The best constant and extremals of the Sobolev embeddings in domains with holes: The L∞ case
Julián Fernández Bonder, Julio D. Rossi, and Carola-Bibiane Schönlieb
Source: Illinois J. Math. Volume 52, Number 4
(2008), 1111-1121.
Abstract
Let Ω⊂ℝN be a bounded domain. We study the best constant of the Sobolev trace embedding W1,∞(Ω)↪L∞(∂Ω) for functions that vanish in a subset A⊂Ω, which we call the hole.
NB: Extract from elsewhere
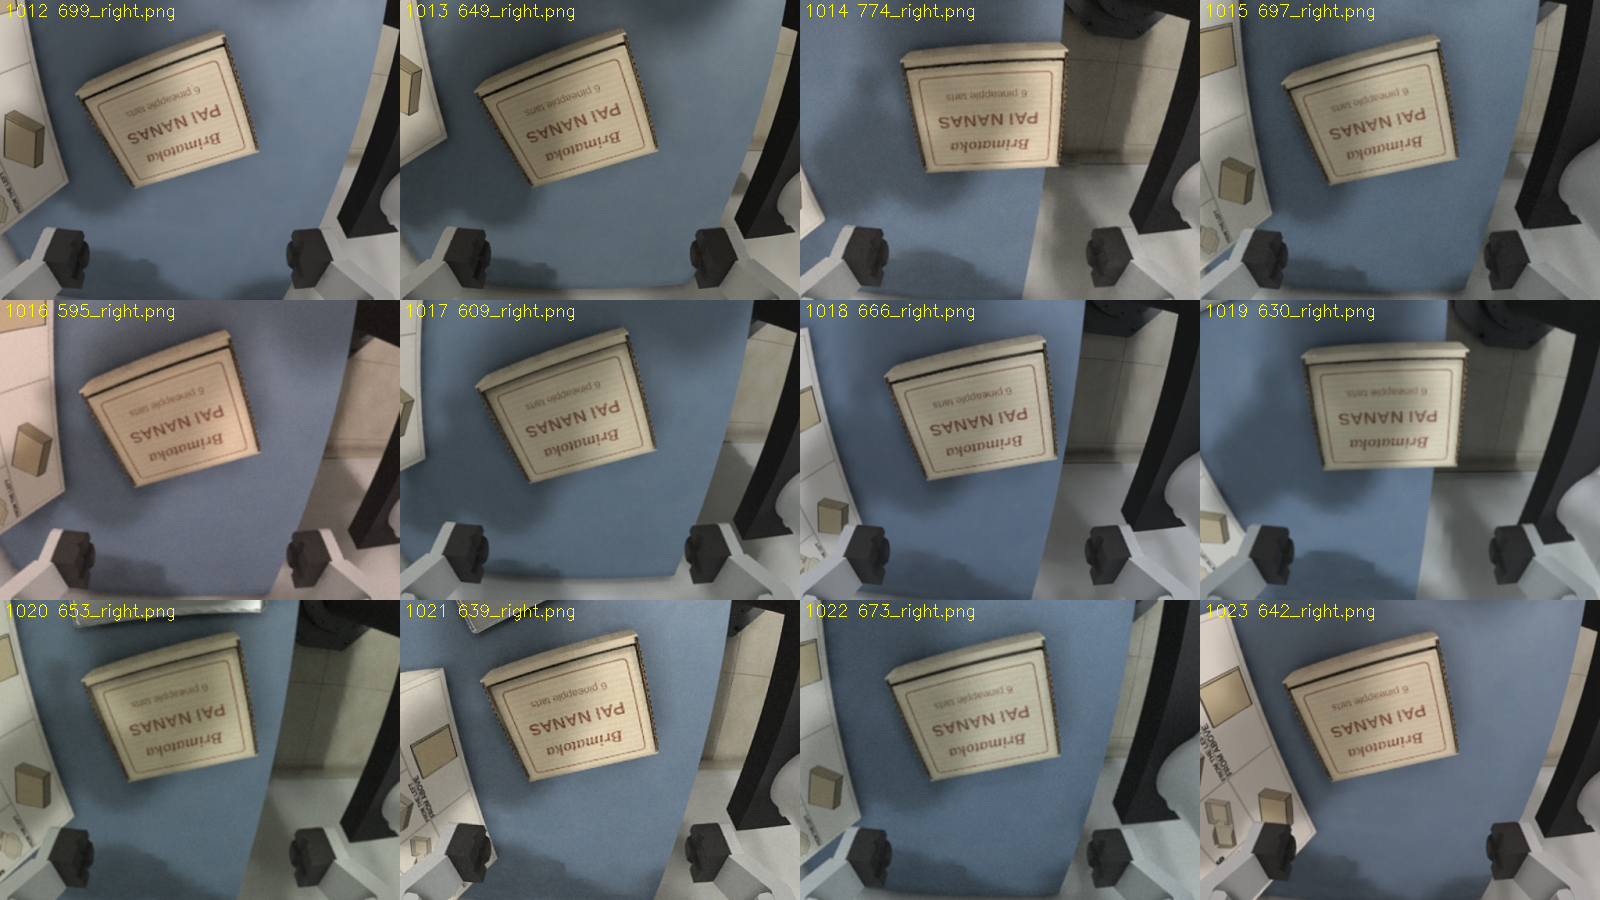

That is we deal with the minimization problem SAT=inf ‖u‖W1,∞(Ω)/‖u‖L∞(∂Ω) for functions that verify u|A=0. We find that there exists an optimal hole that minimizes the best constant SAT among subsets of Ω of prescribed volume and we give a geometrical characterization of this optimal hole. In fact, minimizers associated to these holes are cones centered at some points x0* on ∂Ω with respect to the arc-length metric in Ω and the best holes are of the form A*=Ω∖Bd(x0*, r*) where the ball is taken again with respect of the arc-length metric.
A similar analysis can be performed for the best constant of the embedding W1,∞(Ω)↪L∞(Ω) with holes. In this case, we also find that minimizers associated to optimal holes are cones centered at some points x0* on ∂Ω and the best holes are of the form A*=Ω∖Bd(x0*, r*).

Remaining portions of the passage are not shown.